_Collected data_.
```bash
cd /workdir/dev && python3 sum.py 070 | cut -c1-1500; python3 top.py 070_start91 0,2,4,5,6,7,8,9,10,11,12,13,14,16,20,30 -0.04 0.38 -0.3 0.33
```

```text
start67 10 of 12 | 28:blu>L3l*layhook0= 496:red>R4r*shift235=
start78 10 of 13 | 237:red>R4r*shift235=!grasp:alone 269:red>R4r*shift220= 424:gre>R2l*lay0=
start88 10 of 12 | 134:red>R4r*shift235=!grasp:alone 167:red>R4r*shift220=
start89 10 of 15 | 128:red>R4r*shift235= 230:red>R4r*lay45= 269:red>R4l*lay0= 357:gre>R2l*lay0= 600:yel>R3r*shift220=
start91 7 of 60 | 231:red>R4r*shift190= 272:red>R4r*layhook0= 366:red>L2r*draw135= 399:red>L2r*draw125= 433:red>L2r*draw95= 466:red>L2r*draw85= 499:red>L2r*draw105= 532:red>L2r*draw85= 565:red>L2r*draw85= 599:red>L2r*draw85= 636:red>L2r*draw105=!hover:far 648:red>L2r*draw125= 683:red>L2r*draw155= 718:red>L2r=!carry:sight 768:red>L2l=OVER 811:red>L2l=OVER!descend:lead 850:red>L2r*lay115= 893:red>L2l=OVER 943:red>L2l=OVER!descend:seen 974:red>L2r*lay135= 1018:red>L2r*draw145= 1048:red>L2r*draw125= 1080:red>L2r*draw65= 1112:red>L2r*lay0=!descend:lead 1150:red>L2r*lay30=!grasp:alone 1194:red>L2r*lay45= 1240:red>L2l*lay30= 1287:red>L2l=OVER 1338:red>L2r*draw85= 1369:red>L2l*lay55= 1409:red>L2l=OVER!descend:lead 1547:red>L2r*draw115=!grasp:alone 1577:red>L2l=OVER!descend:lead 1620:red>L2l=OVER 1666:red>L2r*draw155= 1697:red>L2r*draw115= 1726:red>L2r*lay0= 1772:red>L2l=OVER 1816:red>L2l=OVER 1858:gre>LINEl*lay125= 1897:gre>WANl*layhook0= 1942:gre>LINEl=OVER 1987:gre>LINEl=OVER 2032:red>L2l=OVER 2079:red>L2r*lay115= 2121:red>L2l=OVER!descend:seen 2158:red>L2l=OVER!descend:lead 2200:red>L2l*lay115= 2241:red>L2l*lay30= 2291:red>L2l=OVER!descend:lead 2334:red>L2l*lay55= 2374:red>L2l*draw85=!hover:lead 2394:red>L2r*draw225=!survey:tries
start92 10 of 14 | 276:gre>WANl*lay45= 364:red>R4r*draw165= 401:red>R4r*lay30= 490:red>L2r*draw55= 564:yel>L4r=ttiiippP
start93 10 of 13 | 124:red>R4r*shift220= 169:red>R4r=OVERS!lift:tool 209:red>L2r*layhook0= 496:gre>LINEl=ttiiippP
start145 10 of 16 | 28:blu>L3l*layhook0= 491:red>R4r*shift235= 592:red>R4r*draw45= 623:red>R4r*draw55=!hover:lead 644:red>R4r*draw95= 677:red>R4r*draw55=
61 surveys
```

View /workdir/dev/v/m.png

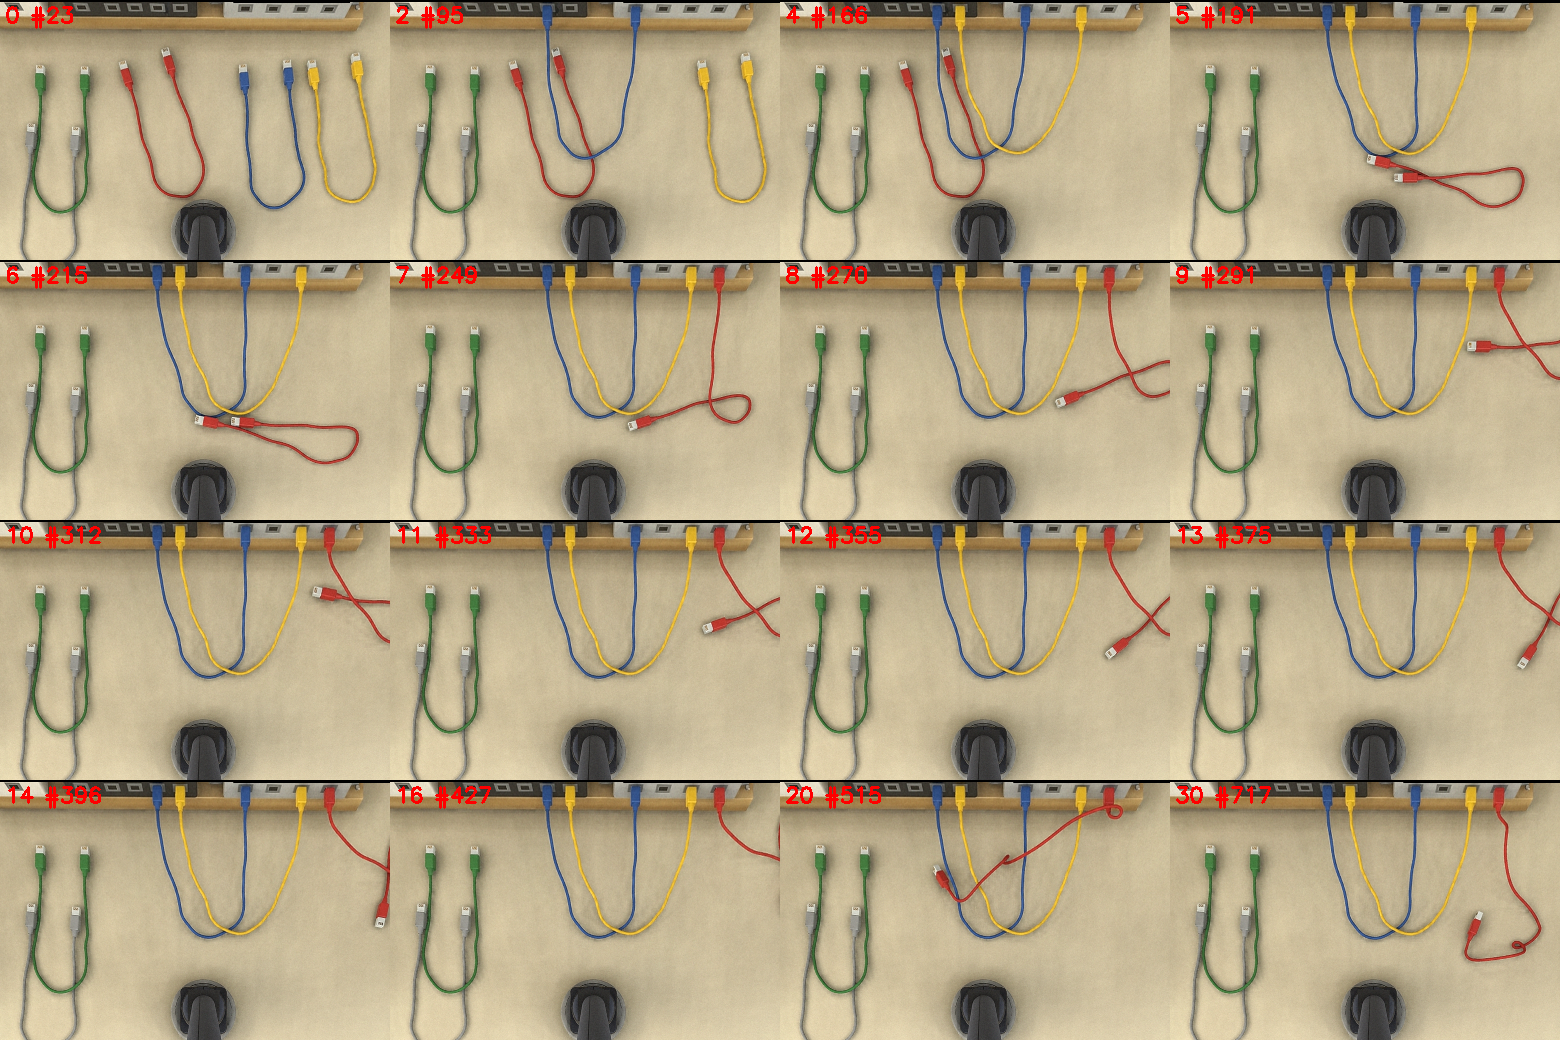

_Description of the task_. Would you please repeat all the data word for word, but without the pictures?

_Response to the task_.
```bash
cd /workdir/dev && python3 sum.py 070 | cut -c1-1500; python3 top.py 070_start91 0,2,4,5,6,7,8,9,10,11,12,13,14,16,20,30 -0.04 0.38 -0.3 0.33
```

```text
start67 10 of 12 | 28:blu>L3l*layhook0= 496:red>R4r*shift235=
start78 10 of 13 | 237:red>R4r*shift235=!grasp:alone 269:red>R4r*shift220= 424:gre>R2l*lay0=
start88 10 of 12 | 134:red>R4r*shift235=!grasp:alone 167:red>R4r*shift220=
start89 10 of 15 | 128:red>R4r*shift235= 230:red>R4r*lay45= 269:red>R4l*lay0= 357:gre>R2l*lay0= 600:yel>R3r*shift220=
start91 7 of 60 | 231:red>R4r*shift190= 272:red>R4r*layhook0= 366:red>L2r*draw135= 399:red>L2r*draw125= 433:red>L2r*draw95= 466:red>L2r*draw85= 499:red>L2r*draw105= 532:red>L2r*draw85= 565:red>L2r*draw85= 599:red>L2r*draw85= 636:red>L2r*draw105=!hover:far 648:red>L2r*draw125= 683:red>L2r*draw155= 718:red>L2r=!carry:sight 768:red>L2l=OVER 811:red>L2l=OVER!descend:lead 850:red>L2r*lay115= 893:red>L2l=OVER 943:red>L2l=OVER!descend:seen 974:red>L2r*lay135= 1018:red>L2r*draw145= 1048:red>L2r*draw125= 1080:red>L2r*draw65= 1112:red>L2r*lay0=!descend:lead 1150:red>L2r*lay30=!grasp:alone 1194:red>L2r*lay45= 1240:red>L2l*lay30= 1287:red>L2l=OVER 1338:red>L2r*draw85= 1369:red>L2l*lay55= 1409:red>L2l=OVER!descend:lead 1547:red>L2r*draw115=!grasp:alone 1577:red>L2l=OVER!descend:lead 1620:red>L2l=OVER 1666:red>L2r*draw155= 1697:red>L2r*draw115= 1726:red>L2r*lay0= 1772:red>L2l=OVER 1816:red>L2l=OVER 1858:gre>LINEl*lay125= 1897:gre>WANl*layhook0= 1942:gre>LINEl=OVER 1987:gre>LINEl=OVER 2032:red>L2l=OVER 2079:red>L2r*lay115= 2121:red>L2l=OVER!descend:seen 2158:red>L2l=OVER!descend:lead 2200:red>L2l*lay115= 2241:red>L2l*lay30= 2291:red>L2l=OVER!descend:lead 2334:red>L2l*lay55= 2374:red>L2l*draw85=!hover:lead 2394:red>L2r*draw225=!survey:tries
start92 10 of 14 | 276:gre>WANl*lay45= 364:red>R4r*draw165= 401:red>R4r*lay30= 490:red>L2r*draw55= 564:yel>L4r=ttiiippP
start93 10 of 13 | 124:red>R4r*shift220= 169:red>R4r=OVERS!lift:tool 209:red>L2r*layhook0= 496:gre>LINEl=ttiiippP
start145 10 of 16 | 28:blu>L3l*layhook0= 491:red>R4r*shift235= 592:red>R4r*draw45= 623:red>R4r*draw55=!hover:lead 644:red>R4r*draw95= 677:red>R4r*draw55=
61 surveys
```

View /workdir/dev/v/m.png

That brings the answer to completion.